Studio album by Chuck Mangione
- Released: February 4, 1980
- Genre: Jazz
- Length: 42:53
- Label: A&M
- Producer: Chuck Mangione

Chuck Mangione chronology
| Children of Sanchez (1978) | Fun and Games (1980) | Tarantella (1980) |

= Fun and Games (Chuck Mangione album) =

Album by Chuck Mangione

Fun and Games is a 1979 album recorded by the American flugelhorn player Chuck Mangione, who released it on the A&M Records label.
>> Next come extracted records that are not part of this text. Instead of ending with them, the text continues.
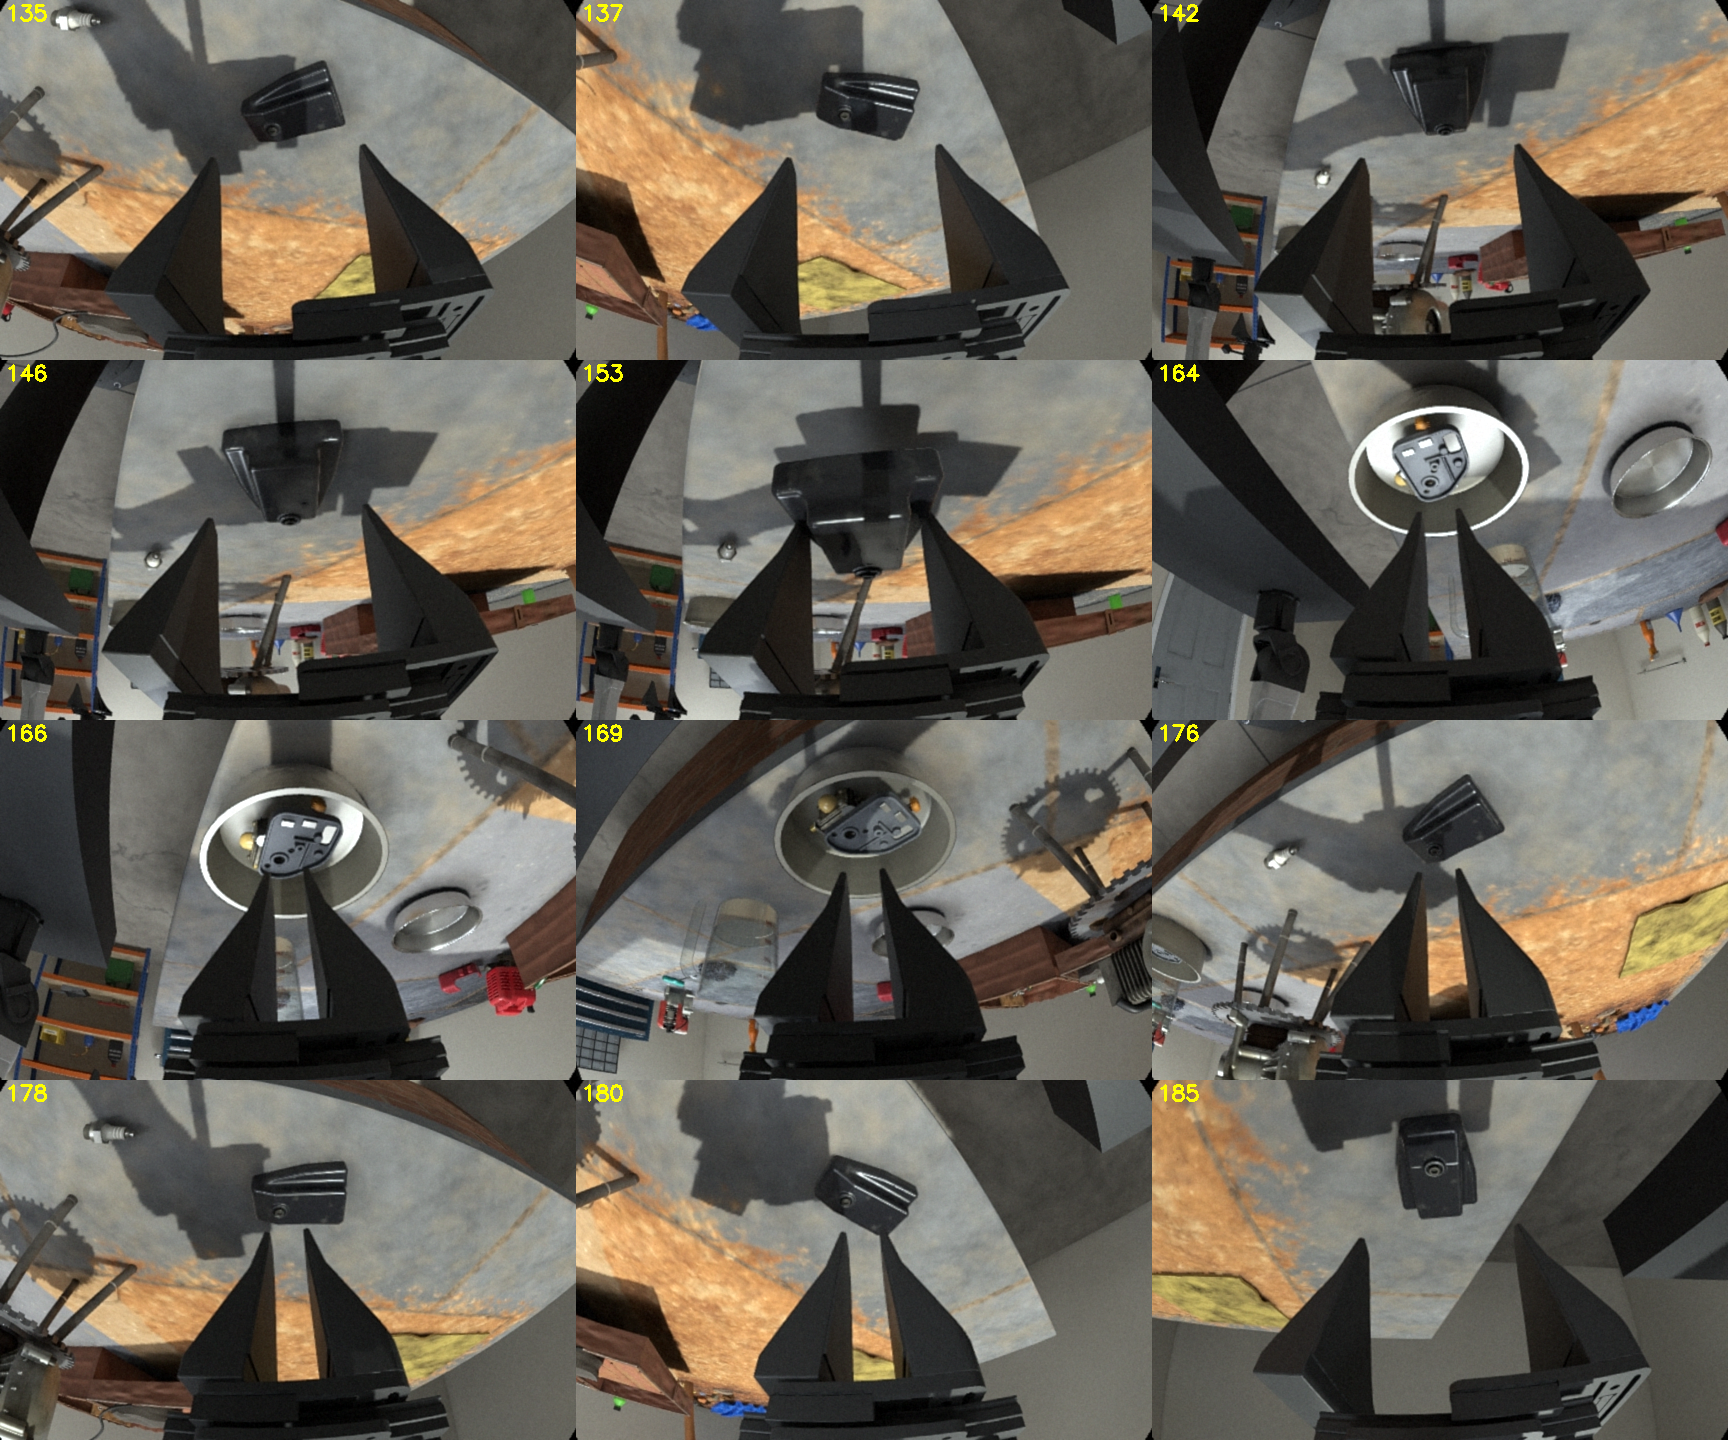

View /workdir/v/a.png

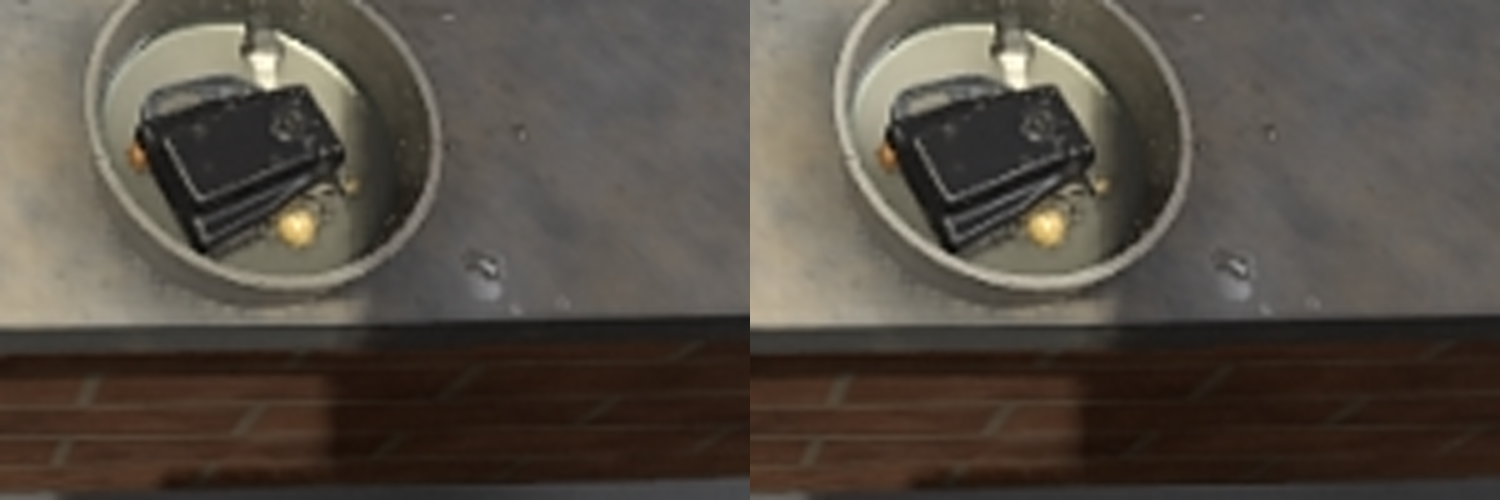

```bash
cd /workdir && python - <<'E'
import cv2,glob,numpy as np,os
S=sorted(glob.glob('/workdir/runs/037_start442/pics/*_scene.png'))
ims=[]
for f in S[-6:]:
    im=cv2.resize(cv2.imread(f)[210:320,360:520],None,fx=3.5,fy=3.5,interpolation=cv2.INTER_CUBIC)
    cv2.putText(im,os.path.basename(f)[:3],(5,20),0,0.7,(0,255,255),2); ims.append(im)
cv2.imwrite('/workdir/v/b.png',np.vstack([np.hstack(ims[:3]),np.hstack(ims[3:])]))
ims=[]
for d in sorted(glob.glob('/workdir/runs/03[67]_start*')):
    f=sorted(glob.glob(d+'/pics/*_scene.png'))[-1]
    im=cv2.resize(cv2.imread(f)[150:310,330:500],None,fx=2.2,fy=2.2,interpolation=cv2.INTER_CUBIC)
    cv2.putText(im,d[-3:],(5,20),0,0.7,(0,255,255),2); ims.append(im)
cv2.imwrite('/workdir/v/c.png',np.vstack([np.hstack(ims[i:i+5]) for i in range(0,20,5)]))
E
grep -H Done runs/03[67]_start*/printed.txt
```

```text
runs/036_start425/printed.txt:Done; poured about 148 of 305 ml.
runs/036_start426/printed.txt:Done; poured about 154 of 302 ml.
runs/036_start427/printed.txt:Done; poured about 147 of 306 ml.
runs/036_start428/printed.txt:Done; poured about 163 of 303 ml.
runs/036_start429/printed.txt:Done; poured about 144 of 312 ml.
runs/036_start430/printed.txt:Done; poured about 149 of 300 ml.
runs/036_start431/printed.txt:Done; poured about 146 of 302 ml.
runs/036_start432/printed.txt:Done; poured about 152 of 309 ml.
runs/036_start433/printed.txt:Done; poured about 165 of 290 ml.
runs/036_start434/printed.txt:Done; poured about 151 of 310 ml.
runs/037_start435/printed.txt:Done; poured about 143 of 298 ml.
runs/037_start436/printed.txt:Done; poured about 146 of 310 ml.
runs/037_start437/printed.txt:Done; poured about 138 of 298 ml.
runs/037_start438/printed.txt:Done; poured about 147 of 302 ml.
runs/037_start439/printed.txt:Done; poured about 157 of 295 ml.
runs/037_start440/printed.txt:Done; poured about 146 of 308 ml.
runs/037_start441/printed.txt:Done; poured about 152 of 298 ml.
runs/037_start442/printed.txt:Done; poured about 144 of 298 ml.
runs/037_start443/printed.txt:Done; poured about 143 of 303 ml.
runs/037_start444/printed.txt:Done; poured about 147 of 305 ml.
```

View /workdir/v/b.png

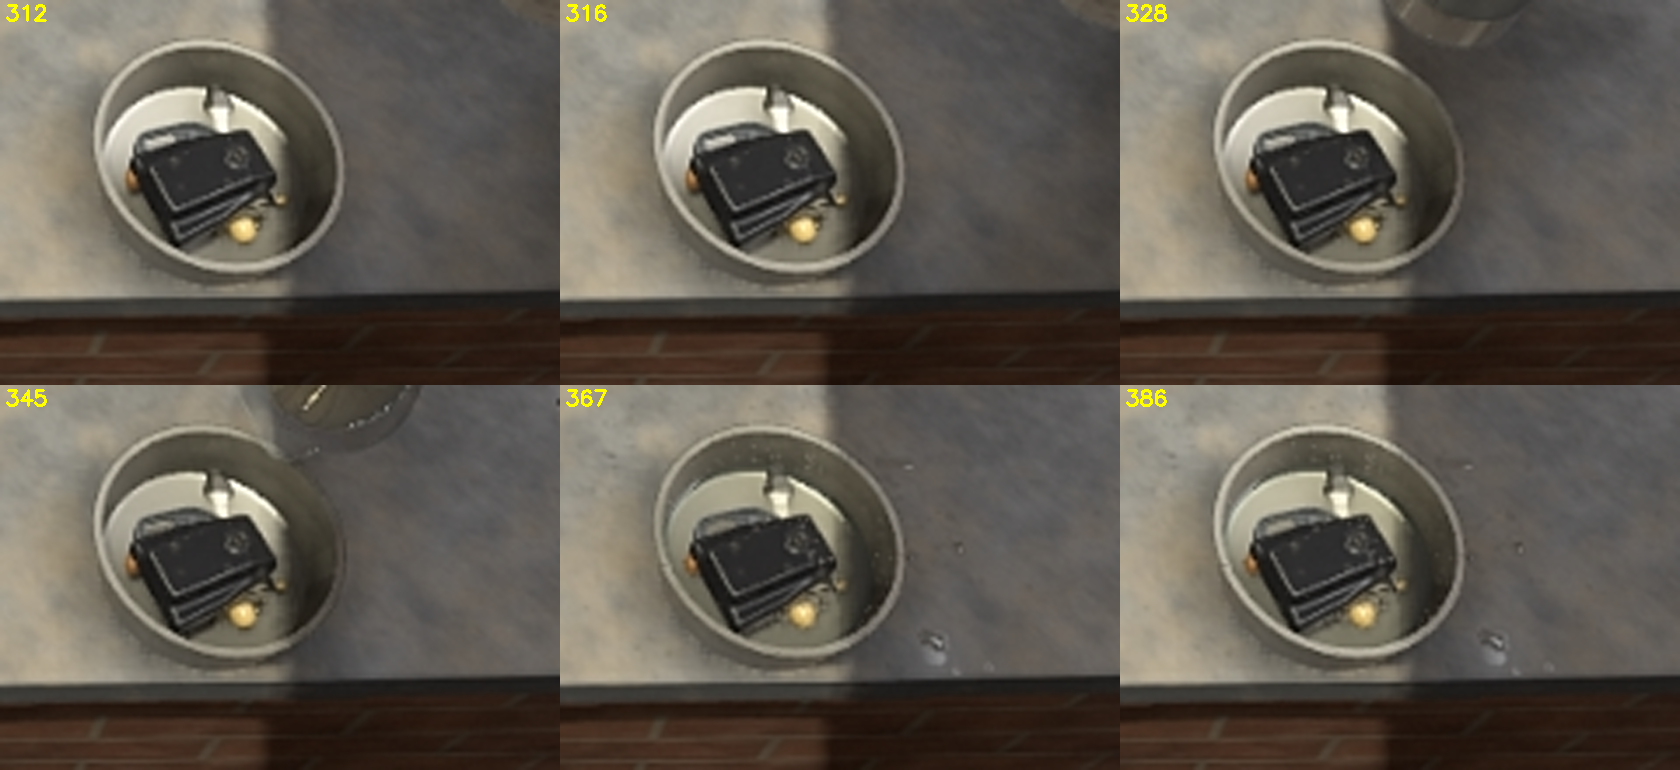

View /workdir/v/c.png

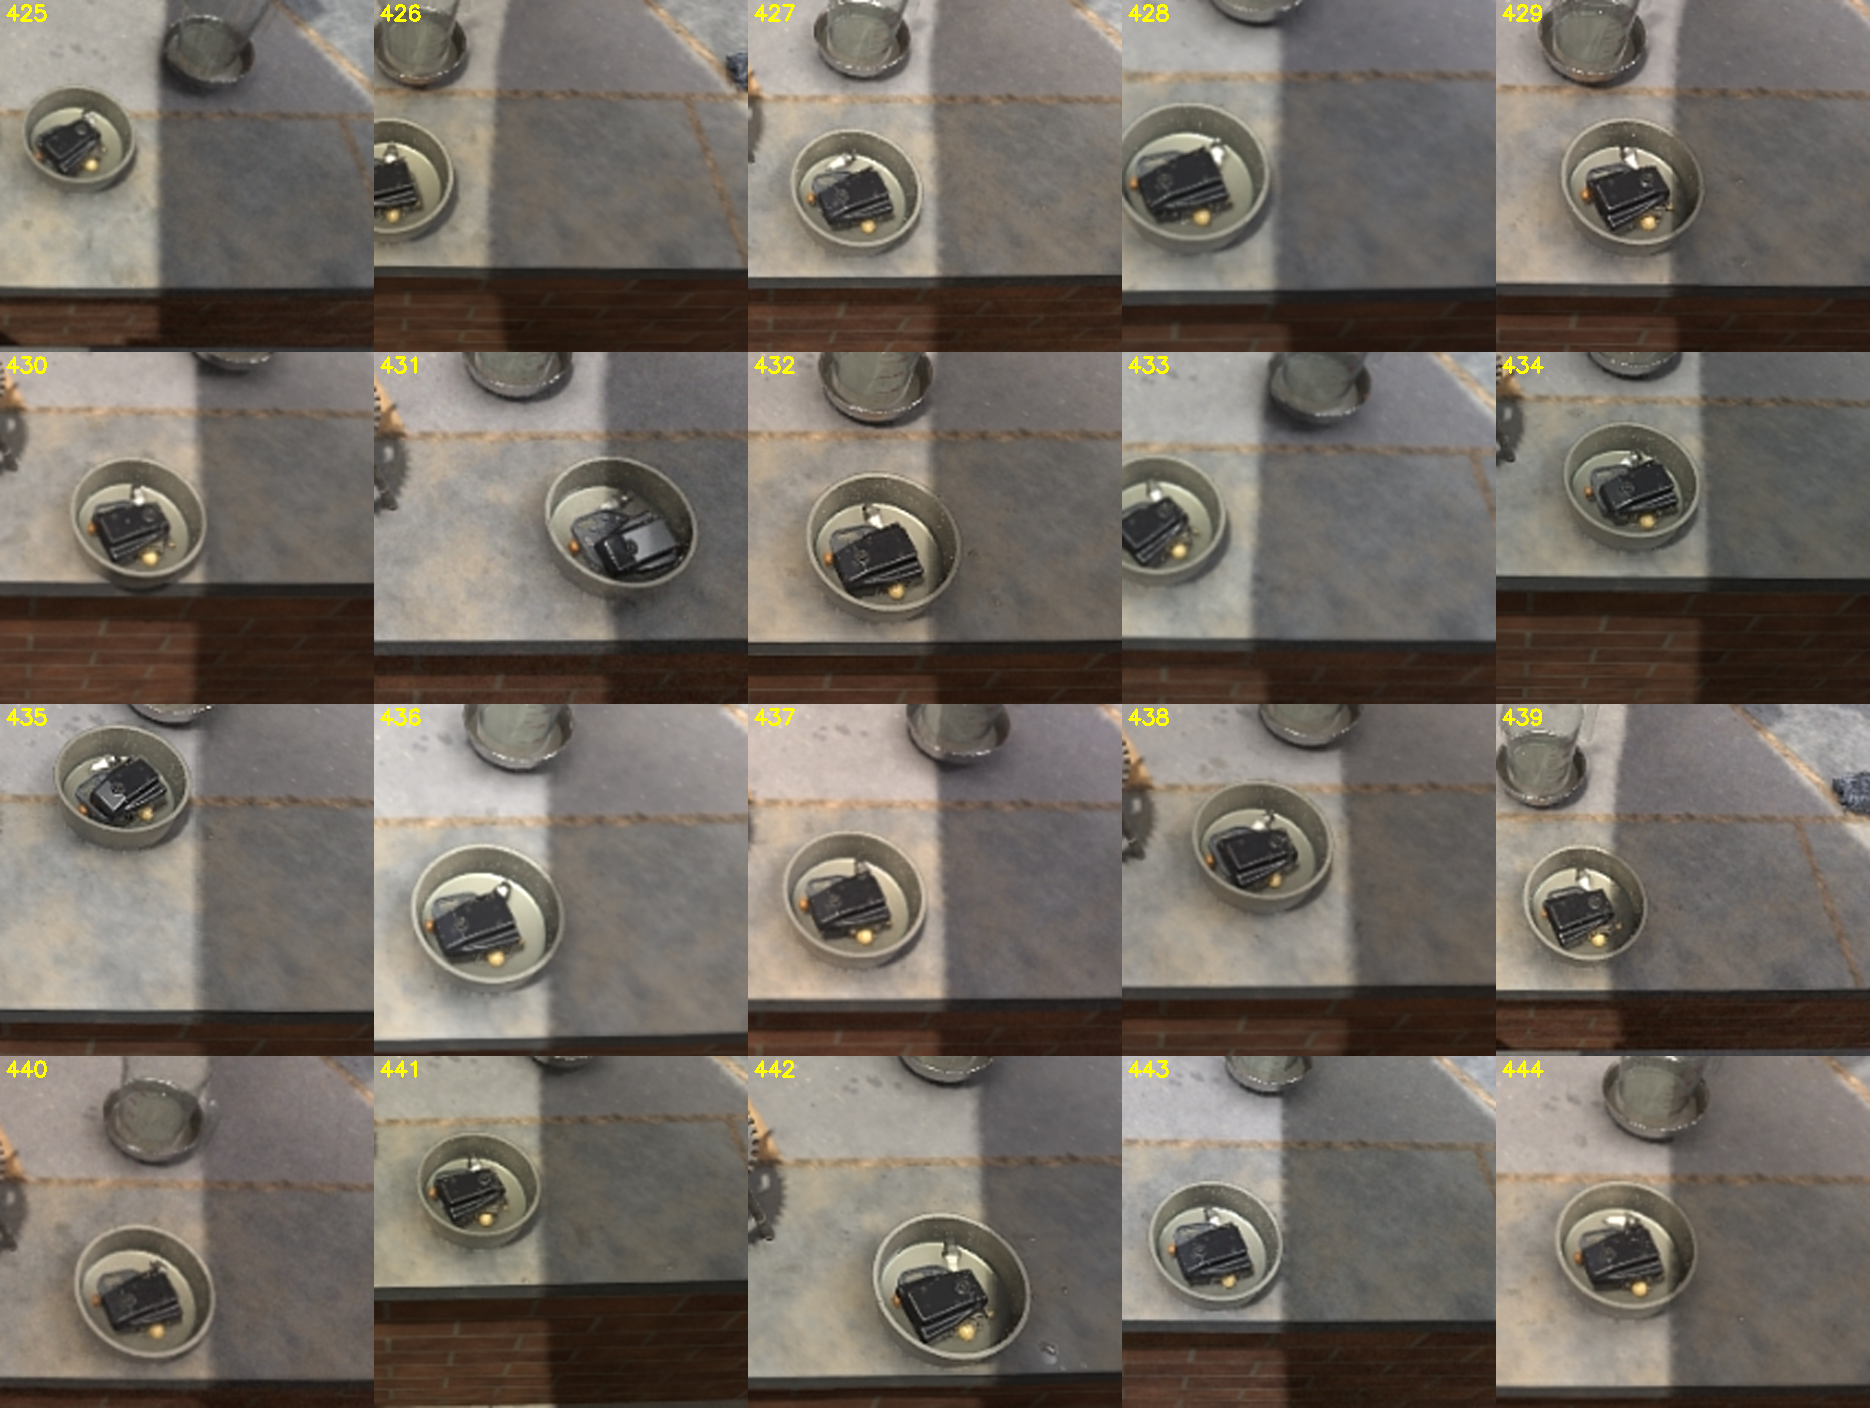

It included the song "Give It All You Got", which ABC Sports used for the 1980 Winter Olympics, as well as a slower version of that song, "Give It All You Got, But Slowly". The latter was also used during the 1980s as sign-off music for many American television stations.

Professional ratings
Review scores
| Source | Rating |
| AllMusic | Star |

==Track listing==
All tracks composed and arranged by Chuck Mangione:

| No. | Title | Length |
|---|---|---|
| 1. | "Give It All You Got" | 6:16 |
| 2. | "You're the Best There Is" | 7:34 |
| 3. | "Piña Colada" | 8:15 |
| 4. | "I Never Missed Someone Before" | 9:37 |
| 5. | "Give it All You Got, But Slowly" | 4:27 |
| 6. | "Fun and Games" | 7:11 |
| Total length: |  | 42:53 |

==Personnel==
- Chuck Mangione - Flugelhorn, electric piano
- Grant Geissman - Electric guitar, acoustic guitar, 12 string guitar
- James Bradley, Jr. - Drums, congas, triangle
- Charles Meeks - Bass guitar, harmonica
- Bill Reichenbach Jr. - Trombone
- Chris Vadala - Flute, soprano saxophone, tenor saxophone, piccolo, alto flute

==Certifications==

Certifications for Fun and Games
| Region | Certification | Certified units/sales |
| United States (RIAA) | Gold | 500,000^{^} |
^{^} Shipments figures based on certification alone.